Monday, April 12, 2010

The Swedish Chef

Jim Henson was truly a genius of entertainment – bringing us beloved characters from Cookie Monster, to Kermit, to Miss Piggy. One of the ones that always made me laugh was the Swedish Chef: He looked absurd and spoke some vaguely Swedish sounding gibberish. You can see him here in his finest form.

Did you ever wonder why Jim Henson decided that the Chef would be Swedish? He could have been almost any nationality: Turkish, Italian, Chinese, Mongolian,… but would he have been as funny? Somehow I think not. Something is inherently funny about the Swedish language – even if when you are not actually speaking Swedish.

Last week I was in Stockholm for Maria Hermanns’ thesis defense. (More on this later –-- maybe). At dinner the night of her defense, her proud research advisor Hans Hansson said “I am going to tell a joke now, and I apologize that I cannot translate it into English. It is only funny if it is told in a silly sounding language.” When the joke was told (with great gusto) all those who spoke Swedish laughed uproariously.

For the record here is the joke in translation:

There is a fishing vessel – a shrimp boat – off the coast of Sweden, and it has a full load of Swedish shrimp. But somewhere in the huge pile of Swedish shrimp there is a single Norwegian shrimp that had somehow wandered across the border and was caught in Swedish territory.

Q: How do you know, of all these shrimp, which one is the Norwegian shrimp.

A: The Norwegian shrimp is the one jumping up and down screaming “I’m a lobster, I’m a lobster!”.

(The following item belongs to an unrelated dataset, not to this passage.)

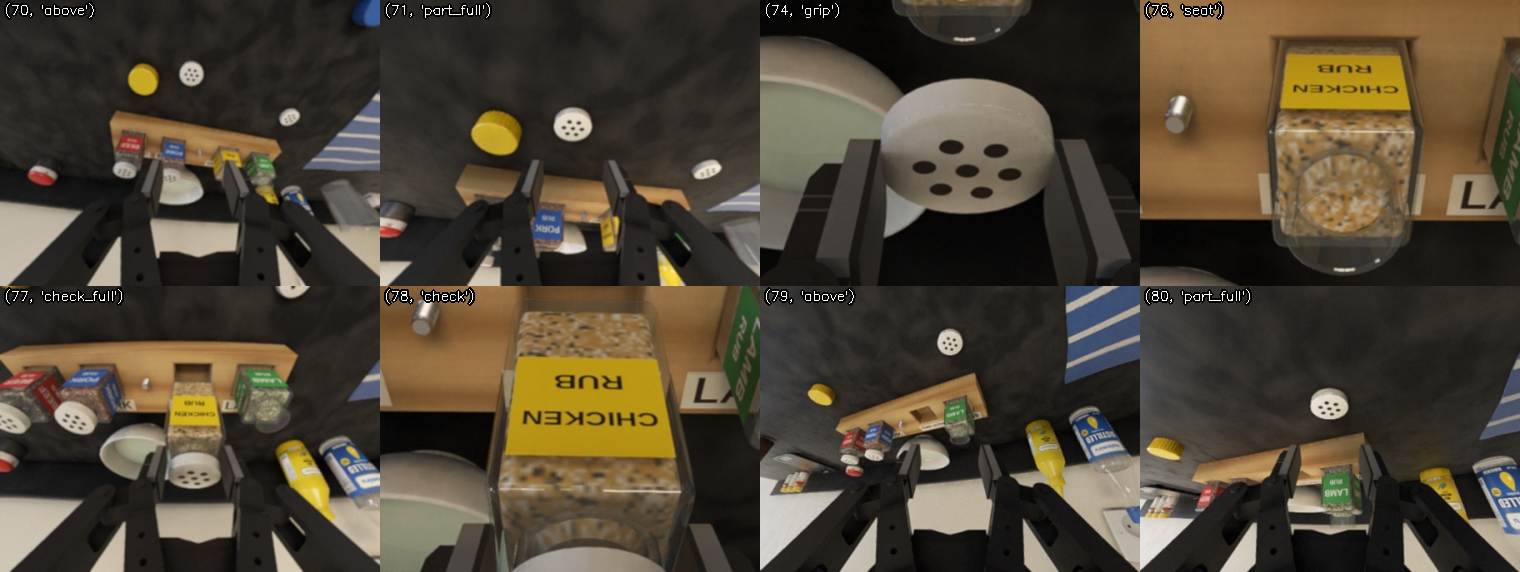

Like I said. It isn’t very funny in English (And apparently you have to know something about the relationship between Swedes and Norwegians). But in a silly sounding language, apparently it is hysterical – just like the Swedish chef.

Note 1: The reason Hans was reminded about this joke was probably because a few of the people at dinner were eating giant shrimp sandwiches for dinner. (Here, “giant” modifies “sandwich” not “shrimp”). This sandwich consisted of a heap of shrimp about the size of my head on a small slab of bread – the dream sandwich!

Note 2: You might want to try out the “Swedish Cheferizer” which turns any English into Swedish Chef Gibberish.

2 comments:

Unknown said...

Hmm. Remember the NORDITA party last summer when Hans and his colleague Anders Karlhede explained the Swedish rules for eating crayfish, and introduced us to the corresponding Swedish drinking songs? Must have been the ultimate real life Swedish chef experience for you.. :-)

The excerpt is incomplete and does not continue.